Voluntary faculty and higher education staff turnover, excluding retirements, declined in 2023-24 after two years of rapid increases, according to the latest survey data from the Association of College and University Human Resources Professionals (CUPA-HR).
“Turnover rates have not completely declined to pre-pandemic levels, but are trending in that direction,” the association wrote on its website this week. This “may indicate that retention efforts, such as pay increases, have helped alleviate the high turnover rates many institutions have experienced over the past few years,” he said.
A separate survey by the American Association of University Professors on faculty salaries found that in the fall of 2023, average salaries for full-time faculty increased after adjusting for inflation for the first time since the COVID-19 pandemic began. However, the increase rate was only 0.5%. Likewise, CUPA-HR reported in March that this year marked the first time since the pandemic began that average wage increases for employees, including faculty and staff, outpaced inflation.
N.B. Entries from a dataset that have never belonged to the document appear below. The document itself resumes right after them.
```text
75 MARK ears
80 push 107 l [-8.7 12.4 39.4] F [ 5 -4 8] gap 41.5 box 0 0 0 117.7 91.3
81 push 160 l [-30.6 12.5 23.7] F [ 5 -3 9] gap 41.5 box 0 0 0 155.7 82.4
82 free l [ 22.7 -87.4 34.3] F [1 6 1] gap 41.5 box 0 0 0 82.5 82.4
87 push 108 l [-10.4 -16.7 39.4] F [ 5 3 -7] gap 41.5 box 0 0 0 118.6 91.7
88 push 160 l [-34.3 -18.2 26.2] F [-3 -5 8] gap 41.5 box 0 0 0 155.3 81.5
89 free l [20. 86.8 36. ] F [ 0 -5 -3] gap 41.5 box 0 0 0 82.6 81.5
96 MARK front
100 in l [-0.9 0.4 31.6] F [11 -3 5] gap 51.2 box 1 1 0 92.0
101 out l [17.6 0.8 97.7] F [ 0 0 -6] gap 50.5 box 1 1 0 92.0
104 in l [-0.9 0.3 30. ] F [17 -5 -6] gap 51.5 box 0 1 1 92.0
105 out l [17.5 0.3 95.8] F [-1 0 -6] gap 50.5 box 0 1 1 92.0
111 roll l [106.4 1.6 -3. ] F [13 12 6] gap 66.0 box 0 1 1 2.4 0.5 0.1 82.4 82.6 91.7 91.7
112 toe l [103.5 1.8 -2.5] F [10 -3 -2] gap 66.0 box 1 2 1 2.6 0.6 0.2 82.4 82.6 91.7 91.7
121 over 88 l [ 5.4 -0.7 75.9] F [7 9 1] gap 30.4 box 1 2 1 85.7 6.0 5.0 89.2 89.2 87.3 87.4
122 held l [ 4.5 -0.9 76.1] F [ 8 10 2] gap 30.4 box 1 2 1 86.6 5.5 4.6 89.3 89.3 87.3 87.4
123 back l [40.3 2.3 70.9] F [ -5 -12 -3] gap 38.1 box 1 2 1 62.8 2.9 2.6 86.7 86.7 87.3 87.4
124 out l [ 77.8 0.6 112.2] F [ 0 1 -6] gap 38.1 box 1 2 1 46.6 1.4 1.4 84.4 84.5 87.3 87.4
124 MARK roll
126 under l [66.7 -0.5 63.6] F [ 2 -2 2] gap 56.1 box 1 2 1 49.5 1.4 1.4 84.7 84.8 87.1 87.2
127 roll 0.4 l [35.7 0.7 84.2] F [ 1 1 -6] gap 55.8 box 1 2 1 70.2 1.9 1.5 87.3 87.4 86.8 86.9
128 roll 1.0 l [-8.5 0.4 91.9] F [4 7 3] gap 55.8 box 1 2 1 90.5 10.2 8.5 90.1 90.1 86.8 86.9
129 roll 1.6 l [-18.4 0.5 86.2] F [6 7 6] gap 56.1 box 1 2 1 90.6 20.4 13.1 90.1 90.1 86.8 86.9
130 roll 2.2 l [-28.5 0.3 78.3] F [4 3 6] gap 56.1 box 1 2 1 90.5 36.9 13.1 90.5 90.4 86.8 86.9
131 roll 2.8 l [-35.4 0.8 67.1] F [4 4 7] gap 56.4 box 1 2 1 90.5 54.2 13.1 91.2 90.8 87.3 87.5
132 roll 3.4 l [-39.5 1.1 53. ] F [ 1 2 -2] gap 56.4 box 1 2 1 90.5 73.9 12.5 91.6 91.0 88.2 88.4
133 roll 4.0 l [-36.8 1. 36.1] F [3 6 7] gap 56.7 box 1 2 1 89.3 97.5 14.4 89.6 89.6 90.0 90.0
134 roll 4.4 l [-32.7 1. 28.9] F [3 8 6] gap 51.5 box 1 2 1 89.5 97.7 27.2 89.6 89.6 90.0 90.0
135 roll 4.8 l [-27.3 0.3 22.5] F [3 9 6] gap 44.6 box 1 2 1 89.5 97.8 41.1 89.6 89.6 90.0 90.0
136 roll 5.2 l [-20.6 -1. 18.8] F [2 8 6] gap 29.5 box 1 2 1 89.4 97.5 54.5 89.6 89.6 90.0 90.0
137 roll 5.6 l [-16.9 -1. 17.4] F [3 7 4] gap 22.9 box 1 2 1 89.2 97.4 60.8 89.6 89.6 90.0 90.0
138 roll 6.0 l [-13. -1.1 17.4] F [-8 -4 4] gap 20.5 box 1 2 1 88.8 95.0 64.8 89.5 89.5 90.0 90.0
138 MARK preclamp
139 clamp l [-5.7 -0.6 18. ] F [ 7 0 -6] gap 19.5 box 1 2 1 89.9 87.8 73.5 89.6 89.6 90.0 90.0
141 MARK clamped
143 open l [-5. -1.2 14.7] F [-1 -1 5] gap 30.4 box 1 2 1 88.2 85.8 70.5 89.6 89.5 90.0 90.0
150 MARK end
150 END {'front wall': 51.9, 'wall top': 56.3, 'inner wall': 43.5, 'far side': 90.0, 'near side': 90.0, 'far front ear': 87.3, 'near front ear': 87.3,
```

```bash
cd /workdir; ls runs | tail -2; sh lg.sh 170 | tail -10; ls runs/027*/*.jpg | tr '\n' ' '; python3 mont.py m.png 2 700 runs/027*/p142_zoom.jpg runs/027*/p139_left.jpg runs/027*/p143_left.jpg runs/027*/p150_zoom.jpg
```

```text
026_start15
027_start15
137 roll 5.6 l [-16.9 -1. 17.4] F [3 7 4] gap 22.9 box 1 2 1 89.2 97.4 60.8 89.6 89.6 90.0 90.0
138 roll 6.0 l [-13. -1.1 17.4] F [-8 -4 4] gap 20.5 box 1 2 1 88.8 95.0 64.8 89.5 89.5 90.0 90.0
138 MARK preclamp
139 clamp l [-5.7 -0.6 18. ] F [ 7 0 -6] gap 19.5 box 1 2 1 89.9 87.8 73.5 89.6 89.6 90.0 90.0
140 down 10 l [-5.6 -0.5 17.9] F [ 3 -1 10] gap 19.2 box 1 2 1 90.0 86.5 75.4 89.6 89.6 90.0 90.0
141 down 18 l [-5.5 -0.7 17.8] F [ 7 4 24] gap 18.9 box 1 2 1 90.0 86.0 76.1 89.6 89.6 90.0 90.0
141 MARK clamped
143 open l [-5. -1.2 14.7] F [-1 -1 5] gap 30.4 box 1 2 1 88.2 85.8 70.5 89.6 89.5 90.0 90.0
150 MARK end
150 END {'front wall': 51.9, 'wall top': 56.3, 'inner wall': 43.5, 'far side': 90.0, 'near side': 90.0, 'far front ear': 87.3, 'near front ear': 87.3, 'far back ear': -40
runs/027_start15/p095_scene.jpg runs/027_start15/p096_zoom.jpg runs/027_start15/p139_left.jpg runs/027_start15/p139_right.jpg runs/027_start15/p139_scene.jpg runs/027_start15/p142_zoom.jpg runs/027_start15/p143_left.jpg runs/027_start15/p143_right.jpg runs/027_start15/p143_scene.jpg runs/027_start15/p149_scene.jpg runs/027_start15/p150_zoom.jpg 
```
Over the past seven years, faculty turnover has been much lower than staff turnover, according to a new report from CUPA-HR. Part-time, non-exempt employees have consistently had the highest percentage of all employee categories used by CUPA-HR.
From 2017-18 to 2020-21, the median voluntary turnover rate for part-time non-exempt employees among the institutions surveyed was approximately 15% (range 323 to 712, depending on data point). This proportion then exceeded 20% in 2022-23, but fell again to 15% in 2023-24. By comparison, the voluntary turnover rate among tenured faculty remained below 5% for all seven years, even during the peak period in 2022-23.
CUPA-HR said voluntary turnover rates did not vary significantly from year to year before the pandemic. Then, in 2020-21, “voluntary turnover rates for each category of staff and faculty declined slightly, most likely due to the economic uncertainty that characterized those years.” Voluntary turnover increased over the next two years before declining in 2023-24.
Regarding retirements not included in CUPA-HR's voluntary turnover rate, the association wrote, “Tenure-track faculty have had the highest rate of retirement of any other employee type each year since CUPA-HR began collecting such data in 2017.” –18.”